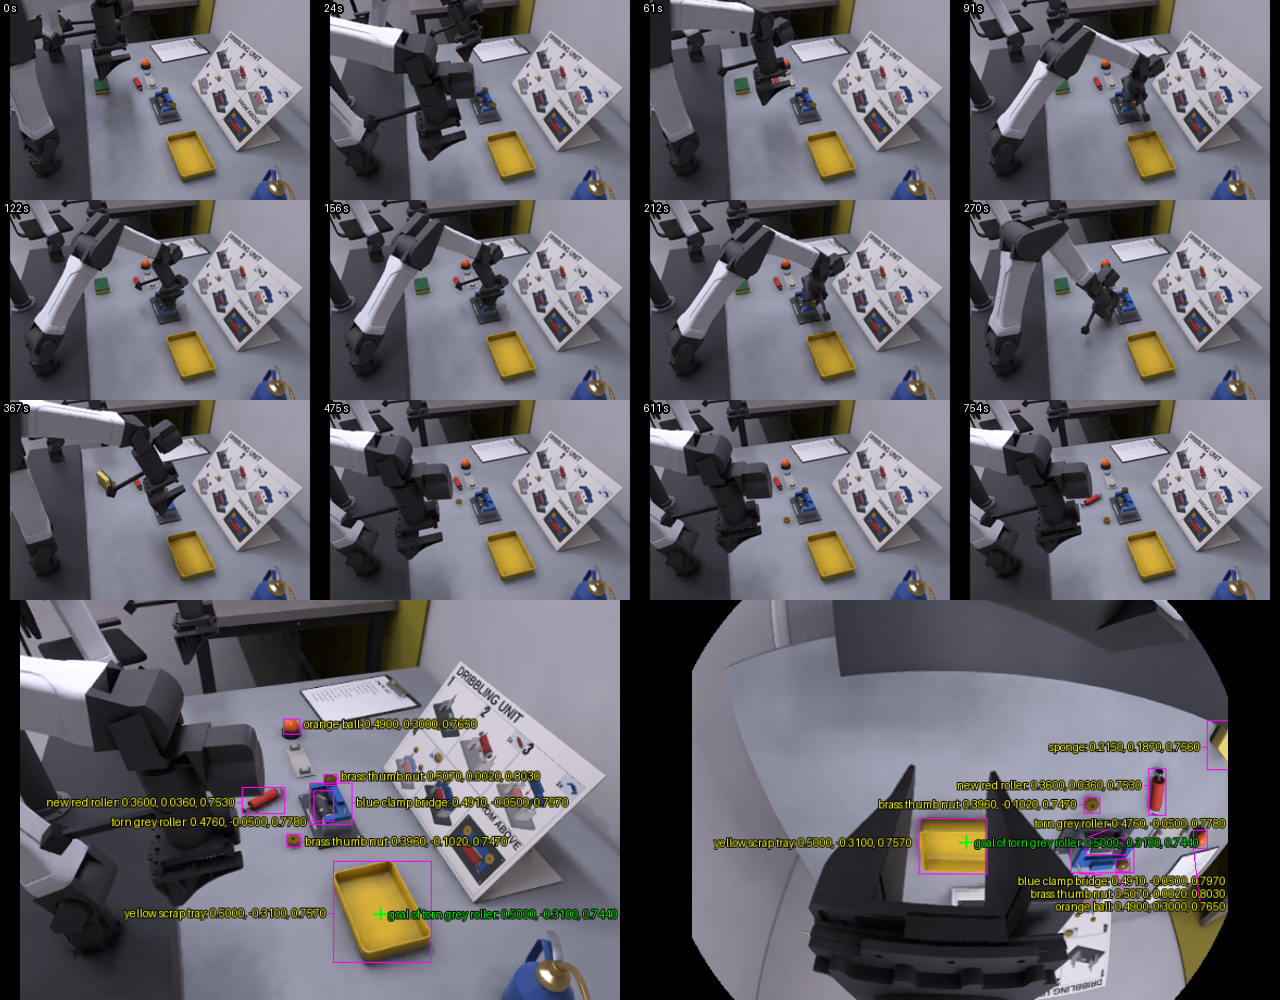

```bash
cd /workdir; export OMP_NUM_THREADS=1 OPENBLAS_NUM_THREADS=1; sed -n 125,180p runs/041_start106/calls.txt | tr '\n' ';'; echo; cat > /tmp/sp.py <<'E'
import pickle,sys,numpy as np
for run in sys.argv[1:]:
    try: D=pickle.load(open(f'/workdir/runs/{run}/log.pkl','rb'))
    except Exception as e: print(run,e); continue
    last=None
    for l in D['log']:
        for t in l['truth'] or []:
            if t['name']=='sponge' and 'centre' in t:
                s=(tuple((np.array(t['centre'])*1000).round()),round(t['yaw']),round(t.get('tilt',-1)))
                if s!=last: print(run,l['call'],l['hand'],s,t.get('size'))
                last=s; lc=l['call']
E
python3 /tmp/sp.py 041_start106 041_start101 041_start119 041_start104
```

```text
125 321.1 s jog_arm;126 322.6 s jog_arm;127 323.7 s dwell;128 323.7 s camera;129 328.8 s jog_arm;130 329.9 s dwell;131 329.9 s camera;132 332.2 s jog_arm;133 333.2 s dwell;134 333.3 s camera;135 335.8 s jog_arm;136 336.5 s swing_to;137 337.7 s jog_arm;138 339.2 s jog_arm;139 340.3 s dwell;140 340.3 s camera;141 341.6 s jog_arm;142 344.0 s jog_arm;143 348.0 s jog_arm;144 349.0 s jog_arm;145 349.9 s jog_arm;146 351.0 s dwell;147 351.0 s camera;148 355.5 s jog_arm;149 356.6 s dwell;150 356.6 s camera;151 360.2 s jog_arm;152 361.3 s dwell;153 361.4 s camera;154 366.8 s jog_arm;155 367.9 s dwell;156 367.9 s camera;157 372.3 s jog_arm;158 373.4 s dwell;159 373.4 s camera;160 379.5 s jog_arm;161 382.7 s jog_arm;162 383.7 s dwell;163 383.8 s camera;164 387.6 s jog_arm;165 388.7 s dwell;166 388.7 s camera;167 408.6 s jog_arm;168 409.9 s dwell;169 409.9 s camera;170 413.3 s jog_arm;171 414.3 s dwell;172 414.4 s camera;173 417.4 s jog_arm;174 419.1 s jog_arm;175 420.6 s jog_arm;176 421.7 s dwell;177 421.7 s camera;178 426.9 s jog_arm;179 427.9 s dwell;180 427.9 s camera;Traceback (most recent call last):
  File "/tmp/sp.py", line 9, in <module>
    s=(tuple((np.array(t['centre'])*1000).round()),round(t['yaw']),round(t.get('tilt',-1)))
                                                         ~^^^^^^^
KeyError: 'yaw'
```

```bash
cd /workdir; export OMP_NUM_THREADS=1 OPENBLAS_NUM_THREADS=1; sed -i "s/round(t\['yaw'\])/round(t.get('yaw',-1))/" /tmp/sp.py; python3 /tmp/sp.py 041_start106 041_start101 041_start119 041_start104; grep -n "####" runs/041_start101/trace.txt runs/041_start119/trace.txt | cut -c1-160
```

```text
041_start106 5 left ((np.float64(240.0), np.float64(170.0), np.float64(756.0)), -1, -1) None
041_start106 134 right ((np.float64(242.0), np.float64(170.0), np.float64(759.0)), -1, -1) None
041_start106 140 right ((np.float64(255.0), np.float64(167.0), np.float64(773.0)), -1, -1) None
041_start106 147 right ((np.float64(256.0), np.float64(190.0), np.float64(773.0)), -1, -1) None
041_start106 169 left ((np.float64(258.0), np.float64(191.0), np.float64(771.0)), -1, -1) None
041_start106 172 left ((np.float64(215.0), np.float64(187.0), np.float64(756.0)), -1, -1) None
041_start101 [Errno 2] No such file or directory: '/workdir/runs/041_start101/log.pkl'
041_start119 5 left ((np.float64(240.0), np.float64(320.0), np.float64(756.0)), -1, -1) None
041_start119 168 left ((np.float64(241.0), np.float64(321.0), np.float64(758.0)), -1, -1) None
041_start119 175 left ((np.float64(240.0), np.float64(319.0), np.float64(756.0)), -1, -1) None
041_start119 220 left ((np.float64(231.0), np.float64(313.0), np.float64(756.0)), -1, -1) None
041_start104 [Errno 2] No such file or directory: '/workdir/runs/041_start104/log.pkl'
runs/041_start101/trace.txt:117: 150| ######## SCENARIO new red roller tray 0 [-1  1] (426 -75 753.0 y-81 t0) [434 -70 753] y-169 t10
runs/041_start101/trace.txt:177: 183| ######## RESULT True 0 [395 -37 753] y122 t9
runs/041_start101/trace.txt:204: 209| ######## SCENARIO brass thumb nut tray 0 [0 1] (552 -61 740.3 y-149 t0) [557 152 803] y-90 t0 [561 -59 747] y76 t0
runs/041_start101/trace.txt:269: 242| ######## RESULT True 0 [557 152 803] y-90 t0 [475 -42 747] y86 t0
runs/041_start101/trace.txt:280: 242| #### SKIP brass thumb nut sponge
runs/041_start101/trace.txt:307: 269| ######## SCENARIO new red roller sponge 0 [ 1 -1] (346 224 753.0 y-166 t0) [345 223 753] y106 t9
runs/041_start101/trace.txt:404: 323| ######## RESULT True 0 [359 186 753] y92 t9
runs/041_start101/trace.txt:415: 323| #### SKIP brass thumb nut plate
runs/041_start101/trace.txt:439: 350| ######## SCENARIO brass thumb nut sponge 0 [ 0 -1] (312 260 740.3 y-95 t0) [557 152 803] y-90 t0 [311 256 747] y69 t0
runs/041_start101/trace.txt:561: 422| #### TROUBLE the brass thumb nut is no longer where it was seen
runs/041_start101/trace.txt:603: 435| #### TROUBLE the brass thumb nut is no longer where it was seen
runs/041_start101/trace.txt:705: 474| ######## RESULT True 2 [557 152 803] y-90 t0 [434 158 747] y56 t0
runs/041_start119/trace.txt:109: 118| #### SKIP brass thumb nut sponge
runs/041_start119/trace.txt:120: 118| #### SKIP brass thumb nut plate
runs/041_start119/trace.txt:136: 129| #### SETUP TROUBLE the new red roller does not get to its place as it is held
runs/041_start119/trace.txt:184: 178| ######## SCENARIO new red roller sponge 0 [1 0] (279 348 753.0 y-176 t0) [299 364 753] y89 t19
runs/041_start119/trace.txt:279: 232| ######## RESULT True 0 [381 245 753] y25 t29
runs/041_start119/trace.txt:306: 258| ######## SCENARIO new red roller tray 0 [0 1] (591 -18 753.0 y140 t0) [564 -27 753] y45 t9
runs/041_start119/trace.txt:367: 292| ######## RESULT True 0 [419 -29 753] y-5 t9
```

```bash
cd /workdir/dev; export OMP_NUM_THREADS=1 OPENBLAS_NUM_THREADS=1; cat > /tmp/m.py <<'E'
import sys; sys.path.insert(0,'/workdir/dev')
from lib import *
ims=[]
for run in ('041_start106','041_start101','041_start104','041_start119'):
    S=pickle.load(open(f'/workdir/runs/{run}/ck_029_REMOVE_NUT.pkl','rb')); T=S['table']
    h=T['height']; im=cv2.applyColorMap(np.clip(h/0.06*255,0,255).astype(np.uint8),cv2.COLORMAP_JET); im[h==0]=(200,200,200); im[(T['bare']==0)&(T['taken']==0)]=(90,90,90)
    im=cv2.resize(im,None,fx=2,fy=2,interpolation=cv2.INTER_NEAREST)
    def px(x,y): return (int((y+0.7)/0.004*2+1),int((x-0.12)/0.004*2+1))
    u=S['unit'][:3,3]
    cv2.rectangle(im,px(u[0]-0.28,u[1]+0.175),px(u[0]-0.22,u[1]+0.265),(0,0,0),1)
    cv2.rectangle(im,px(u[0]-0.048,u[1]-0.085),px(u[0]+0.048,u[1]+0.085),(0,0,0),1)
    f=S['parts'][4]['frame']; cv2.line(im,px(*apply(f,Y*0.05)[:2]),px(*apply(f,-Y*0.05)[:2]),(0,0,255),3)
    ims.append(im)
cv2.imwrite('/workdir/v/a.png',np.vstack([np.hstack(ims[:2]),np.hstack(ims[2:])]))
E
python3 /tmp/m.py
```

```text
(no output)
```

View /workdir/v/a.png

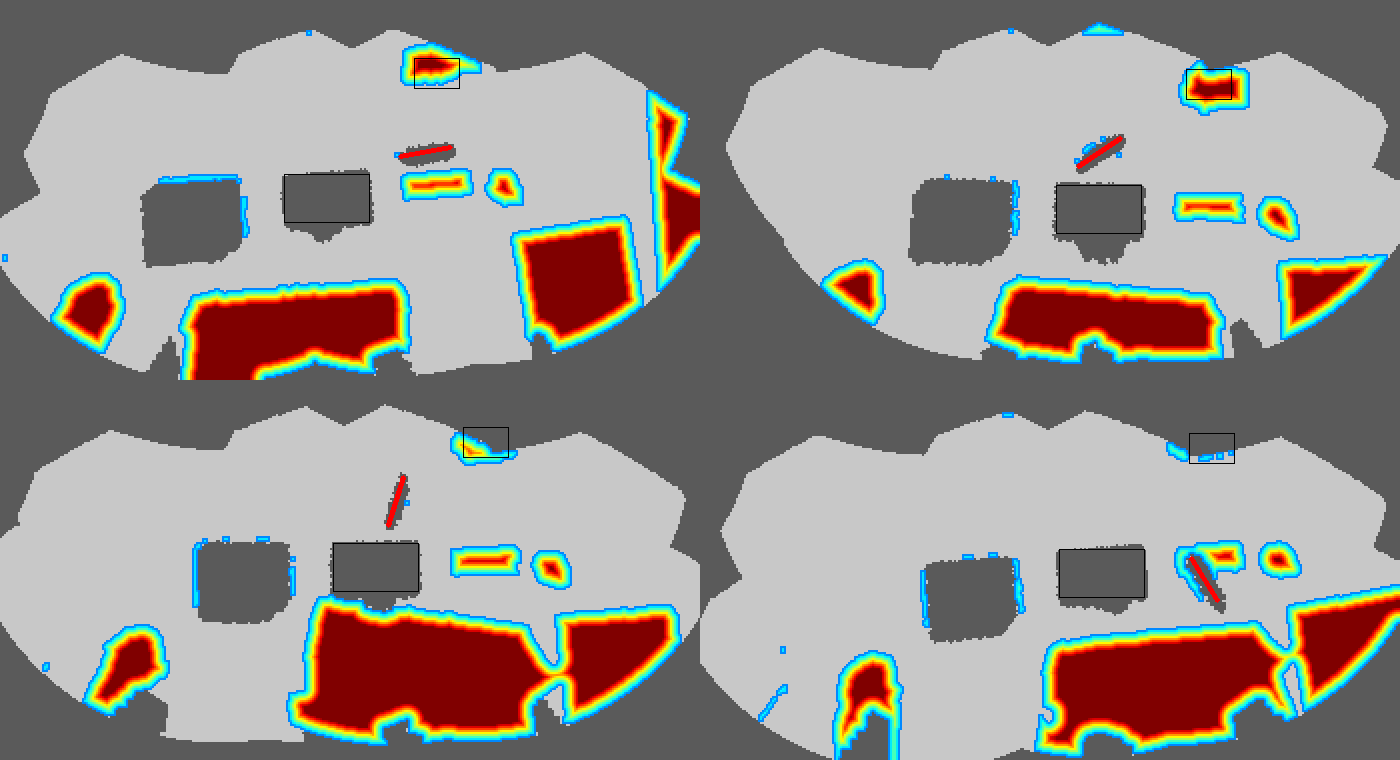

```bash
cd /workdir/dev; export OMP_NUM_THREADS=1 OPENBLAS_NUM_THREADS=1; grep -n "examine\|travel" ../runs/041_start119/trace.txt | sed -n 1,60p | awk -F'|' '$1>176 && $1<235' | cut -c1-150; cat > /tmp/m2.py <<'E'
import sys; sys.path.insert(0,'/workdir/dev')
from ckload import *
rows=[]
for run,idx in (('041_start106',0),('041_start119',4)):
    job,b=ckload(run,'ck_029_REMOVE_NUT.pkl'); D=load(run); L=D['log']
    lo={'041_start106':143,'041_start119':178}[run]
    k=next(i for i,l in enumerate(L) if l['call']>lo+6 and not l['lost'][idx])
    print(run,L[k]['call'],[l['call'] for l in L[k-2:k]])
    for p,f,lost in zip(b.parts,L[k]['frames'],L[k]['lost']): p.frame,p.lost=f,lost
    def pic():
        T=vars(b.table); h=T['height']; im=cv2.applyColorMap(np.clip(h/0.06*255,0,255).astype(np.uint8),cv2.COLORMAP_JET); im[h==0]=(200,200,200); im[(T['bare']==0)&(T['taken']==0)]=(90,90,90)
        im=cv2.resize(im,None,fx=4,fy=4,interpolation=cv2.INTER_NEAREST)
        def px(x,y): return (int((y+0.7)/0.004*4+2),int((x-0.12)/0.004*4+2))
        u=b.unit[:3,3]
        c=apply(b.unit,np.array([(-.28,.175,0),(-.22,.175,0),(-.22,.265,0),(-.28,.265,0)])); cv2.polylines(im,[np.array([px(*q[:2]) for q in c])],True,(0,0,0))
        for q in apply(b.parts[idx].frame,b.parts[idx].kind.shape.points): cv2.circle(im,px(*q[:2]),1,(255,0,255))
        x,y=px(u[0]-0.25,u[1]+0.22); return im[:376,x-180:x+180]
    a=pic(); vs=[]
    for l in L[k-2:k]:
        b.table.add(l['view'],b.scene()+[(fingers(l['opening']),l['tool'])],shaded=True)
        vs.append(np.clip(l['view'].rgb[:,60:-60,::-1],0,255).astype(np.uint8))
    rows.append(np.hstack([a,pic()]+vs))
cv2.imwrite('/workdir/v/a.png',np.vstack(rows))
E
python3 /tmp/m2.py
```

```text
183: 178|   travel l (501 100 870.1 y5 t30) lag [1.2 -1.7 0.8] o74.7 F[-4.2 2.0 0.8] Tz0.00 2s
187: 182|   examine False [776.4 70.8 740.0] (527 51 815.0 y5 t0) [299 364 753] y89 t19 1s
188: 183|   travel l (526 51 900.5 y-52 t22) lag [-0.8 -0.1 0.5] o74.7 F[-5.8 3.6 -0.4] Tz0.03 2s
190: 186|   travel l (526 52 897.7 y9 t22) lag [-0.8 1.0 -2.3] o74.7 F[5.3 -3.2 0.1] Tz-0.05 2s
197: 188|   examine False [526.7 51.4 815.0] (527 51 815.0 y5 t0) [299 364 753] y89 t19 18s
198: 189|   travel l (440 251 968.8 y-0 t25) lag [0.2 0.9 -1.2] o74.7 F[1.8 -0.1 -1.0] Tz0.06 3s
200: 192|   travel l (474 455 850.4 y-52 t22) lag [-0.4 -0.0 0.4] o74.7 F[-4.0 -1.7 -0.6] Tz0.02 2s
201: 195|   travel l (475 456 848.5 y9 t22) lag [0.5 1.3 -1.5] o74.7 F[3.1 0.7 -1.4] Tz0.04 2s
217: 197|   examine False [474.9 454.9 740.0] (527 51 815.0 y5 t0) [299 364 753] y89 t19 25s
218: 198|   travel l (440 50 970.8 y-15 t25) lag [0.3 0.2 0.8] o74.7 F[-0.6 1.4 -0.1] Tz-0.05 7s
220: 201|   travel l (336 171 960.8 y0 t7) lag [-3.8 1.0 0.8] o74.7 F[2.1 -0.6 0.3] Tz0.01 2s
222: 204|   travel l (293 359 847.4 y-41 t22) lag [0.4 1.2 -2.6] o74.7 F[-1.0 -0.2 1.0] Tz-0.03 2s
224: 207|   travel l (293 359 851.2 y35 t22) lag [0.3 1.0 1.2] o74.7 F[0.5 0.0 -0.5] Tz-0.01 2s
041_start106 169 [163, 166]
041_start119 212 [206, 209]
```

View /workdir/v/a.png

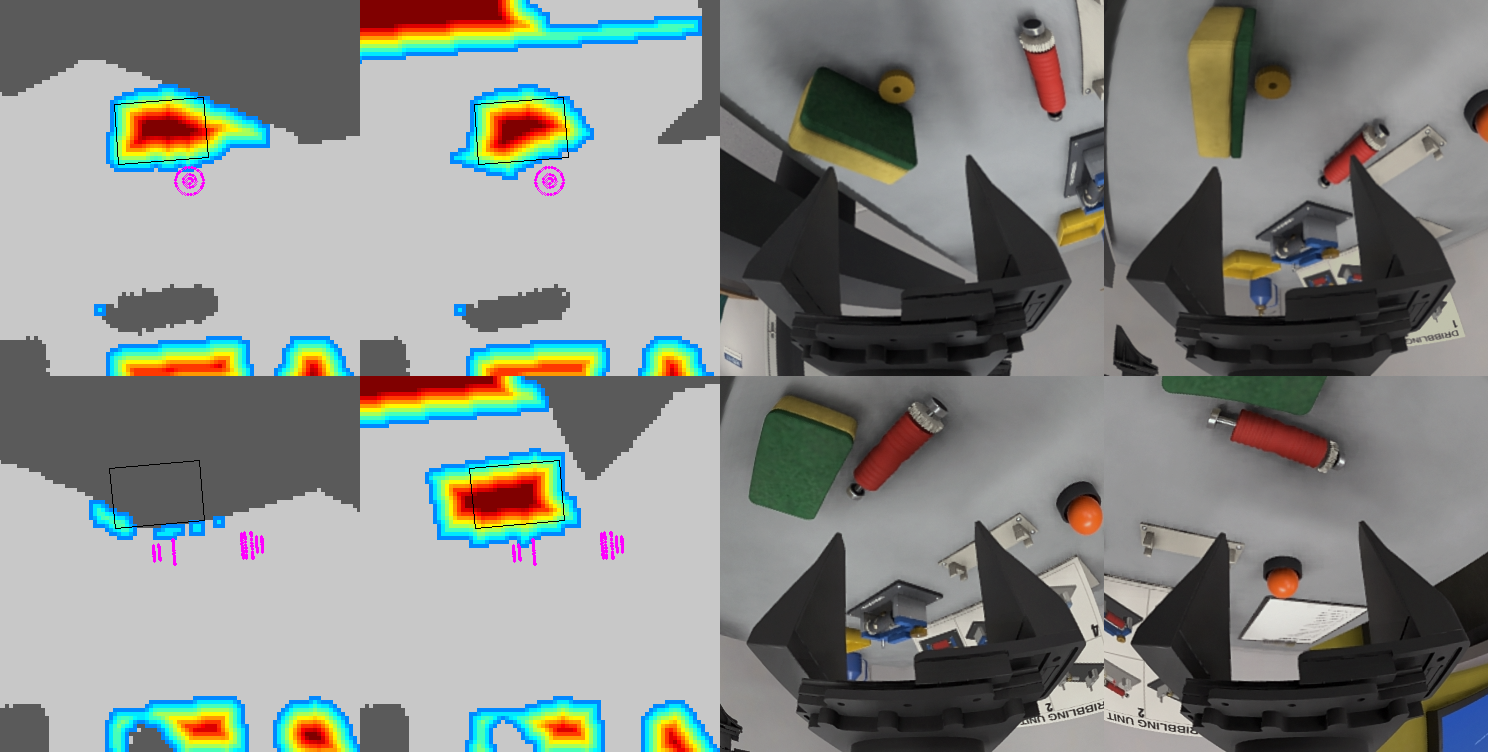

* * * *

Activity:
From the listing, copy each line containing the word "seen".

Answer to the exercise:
runs/041_start101/trace.txt:561: 422| #### TROUBLE the brass thumb nut is no longer where it was seen
runs/041_start101/trace.txt:603: 435| #### TROUBLE the brass thumb nut is no longer where it was seen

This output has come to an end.